Muktabai Salve was a nineteenth-century Indian writer, who is considered one of the earliest Dalit women figures who contributed to the early Dalit literary movement. She is known for an early critique of caste and gender discrimination in her essay Mang Maharachya Dukhavishayi (lit. 'Grief of Mang-Mahars'). She belonged to the Mang community and was educated at a school run by social reformer Jyotirao Phule and his wife Savitribai Phule.

== Career ==
Born into the Mang community, Muktabai had studied in Jyotiba Phule and Savitribai Phule's school for around three years since the age of 10. Historian Shailaja Paik writes that Salve's 'newly acquired literacy' allowed her to articulate the social suffering of Untouchable communities and to question prevailing caste hierarchies and Brahman authority. In 1855, at the age of fourteen, Salve authored an essay titled Mang Maharachya Dukhavishayi (lit. 'Grief of Mang-Mahars') published in the Marathi periodical Dnyanodaya (lit. 'Rise of Knowledge'). In the essay, she discussed the caste based inequality and criticised Brahminical domination. Paik notes that through the essay Salve connected personal experiences of suffering with broader structures of gender and caste power in colonial society. In this context, Paik considers her "an early enunciator of intersectionality."

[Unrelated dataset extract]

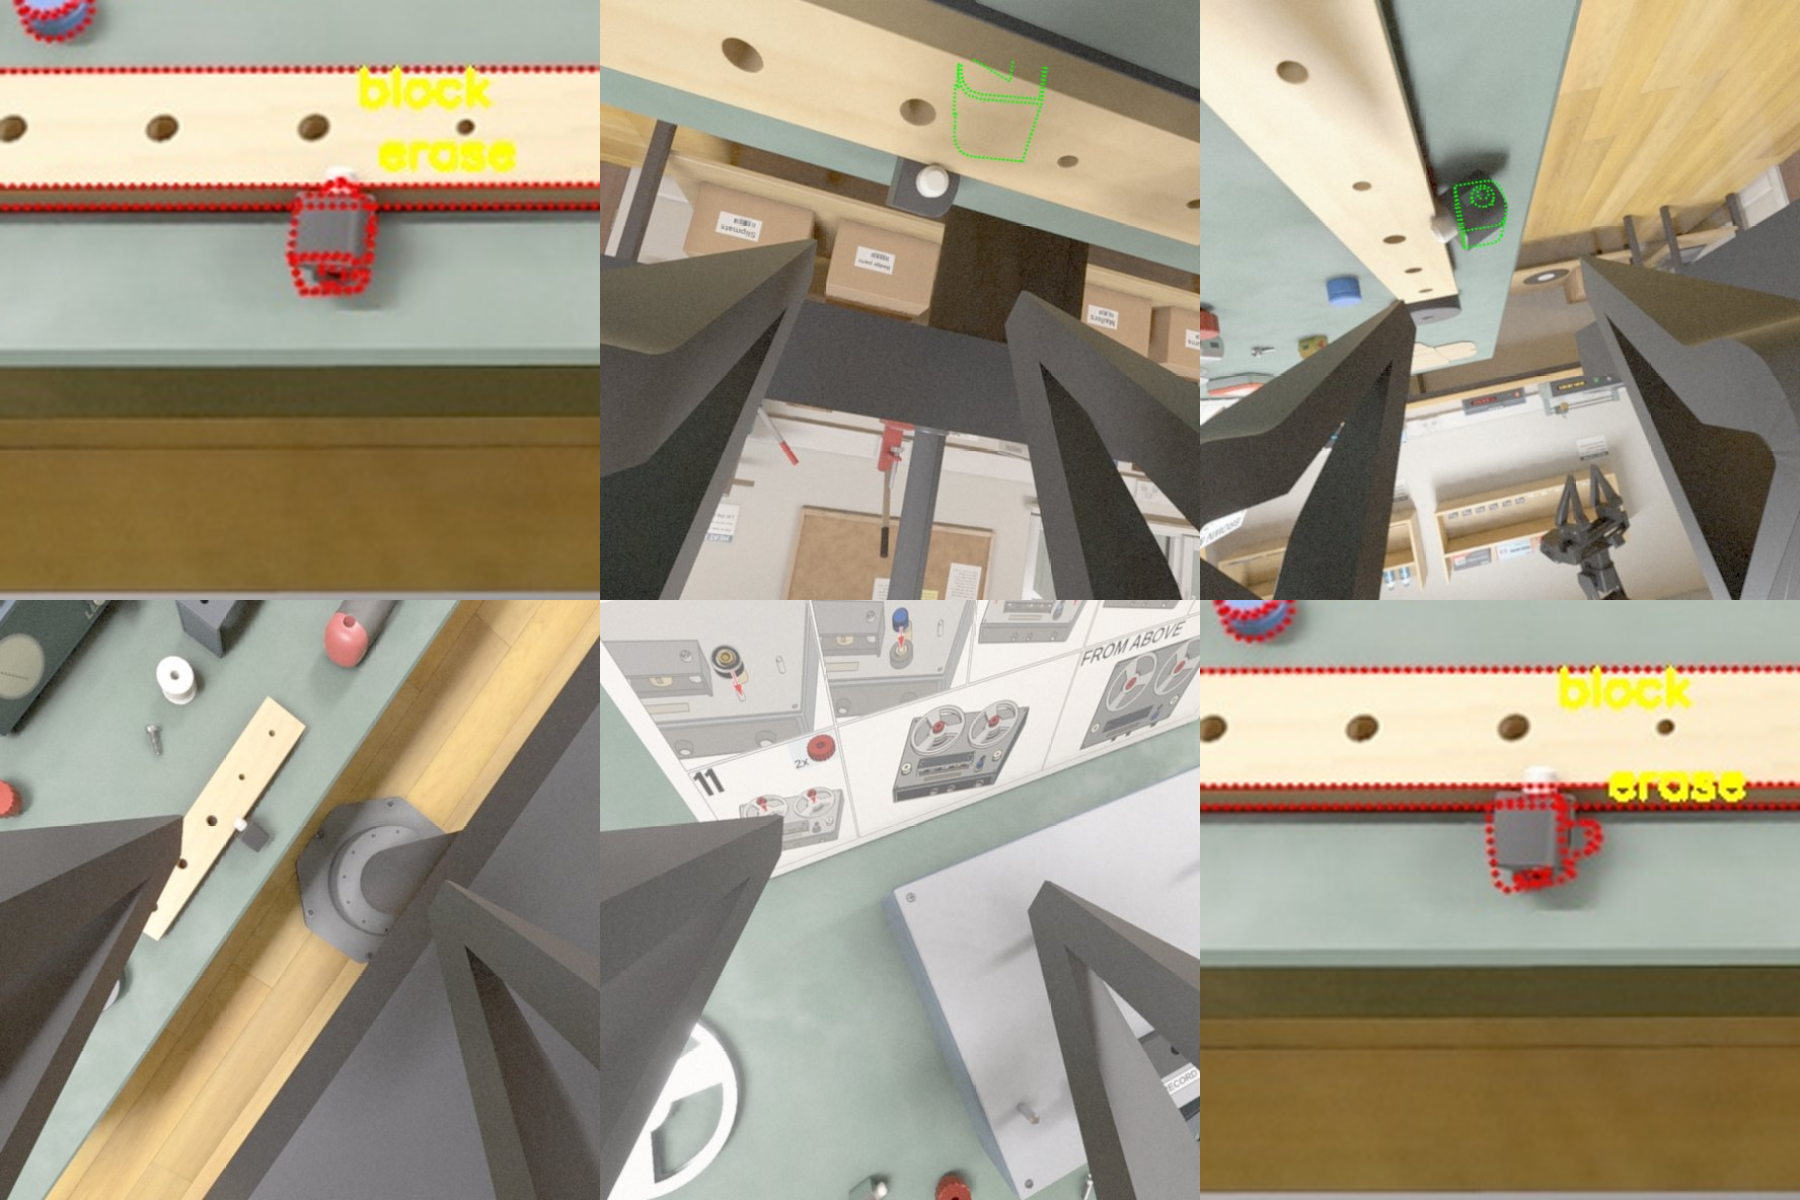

According to Hanumant Ajinath Lokhande, Salve's essay represents a significant early articulation of Dalit consciousness in literature and "the genealogy of Dalit literature can be traced in Salve's essay." Lokhande refers to her as the 'first Dalit feminist writer' of India.

Later, in 1946, Salve's essay was reprinted in the Dnyanodaya Centenary Volumes, edited by B. P. Hivale. Apart from her 1855 essay, little is known about Salve's later life. Sharmila Rege dedicated her book Writing Caste, Writing Gender to Salve and referred to her essay as "the first feminist testimonio."